Um bolo solado
Um dos maiores problemas ao se tentar estabelecer um diálogo com o outro é o de garantir que todos os envolvidos estejam trabalhando com a mesma terminologia. Não é necessário ir muito longe para perceber, na vida cotidiana, as diversas oportunidades de diálogos que surgiram e que foram, subitamente, transformadas em discussões sem fim e, em alguns casos, até mesmo violentas, simplesmente porque aquilo que a primeira pessoa entendia por um termo não coincidia com o que a outra pensava sobre ele.
Ao mesmo tempo em que parece ser uma questão extremamente simples, definir a terminologia que se está usando também exige uma disposição enorme por parte dos envolvidos, podendo ser um dos pontos basilares onde se pode observar se ali há um desejo para o diálogo ou não.
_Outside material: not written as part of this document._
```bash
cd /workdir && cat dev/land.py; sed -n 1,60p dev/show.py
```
Isso porque se trata da parte “chata” do processo, da mesma forma que fazer a calda de açúcar para um pudim, ou sovar a massa do pão durante 30 minutos para deixá-lo mais “fofinho”.
Aqueles que estão acostumados com processos em cozinha sabem que, muitas vezes, para se ter um bom prato, a parte chata do processo é aquela que exige maior cuidado e maior atenção, porque dela depende todo o resto e, consequentemente, o resultado. Falhando-se na parte “que ninguém quer fazer”, por mais bonito que esteja o prato, o gosto ficará totalmente comprometido e poderá causar reações não muito agradável nos convidados.
Ao trazer essa analogia para a questão do diálogo, a parte “chata” do processo é justamente aquela na qual se define a terminologia a ser usada. É nela que está a parte complicada, delicada e trabalhosa, bem como é nela em que se encontra a base para o resultado do diálogo proposto.
Não há como dialogar se as bases terminológicas não estão claramente postas. Fazer isso seria como preparar a massa do bolo, colocar no forno e abri-lo antes de trinta minutos. Se você já fez um bolo, sabe que o resultado não será dos mais agradáveis. O bolo irá assar, mas ficará solado e não satisfará nem a quem fez o bolo, nem àqueles que irão degusta-lo.
Disso se pode perceber que se acertar a respeito do que cada um entende a respeito de determinado termo a fim de se tentar chegar a uma base comum no qual o diálogo possa acontecer é o fundamento e, até mesmo, a condição de possibilidade para que haja o diálogo proposto.
No diálogo inter-religioso a questão da terminologia se torna matéria ainda mais delicada. Uma vez que se parte de antropologias diferentes, visões de cosmos e de natureza diferentes, e conceitos de deus diferentes, definir o que se entende pelos termos a serem trabalhados e discutidos é tarefa basilar que não pode ser deixada para depois, mas antes, deve ser a primeira coisa a se fazer. Assim, por exemplo, ao se propor um diálogo a respeito do tema da justificação com outra religião é fundamental saber o que esse termo significa dentro dela, se é que existe para ela esse conceito. Sem isso, o que se terá, caso se insista em falar sobre justificação com essa religião para a qual o termo não faz o menor sentido, é simplesmente um bolo solado.
Fazer um diálogo partindo dessa premissa, ao longo da história do Cristianismo, não foi uma tarefa fácil, sendo ainda hoje uma falha constante nos diversos seguimentos cristãos.
Nas narrativas dos Evangelhos, são diversas as vezes em que Jesus toma a iniciativa e pergunta: “e, tu, como interpretas?”. Tomar o exemplo de Cristo a sério implica, para o Cristianismo que se diz Seu seguidor, estar em constante tentativa de compreensão a respeito da maneira com que o outro interpreta o mundo para poder dialogar com ele o que, indubitavelmente, tocará também a questão terminológica.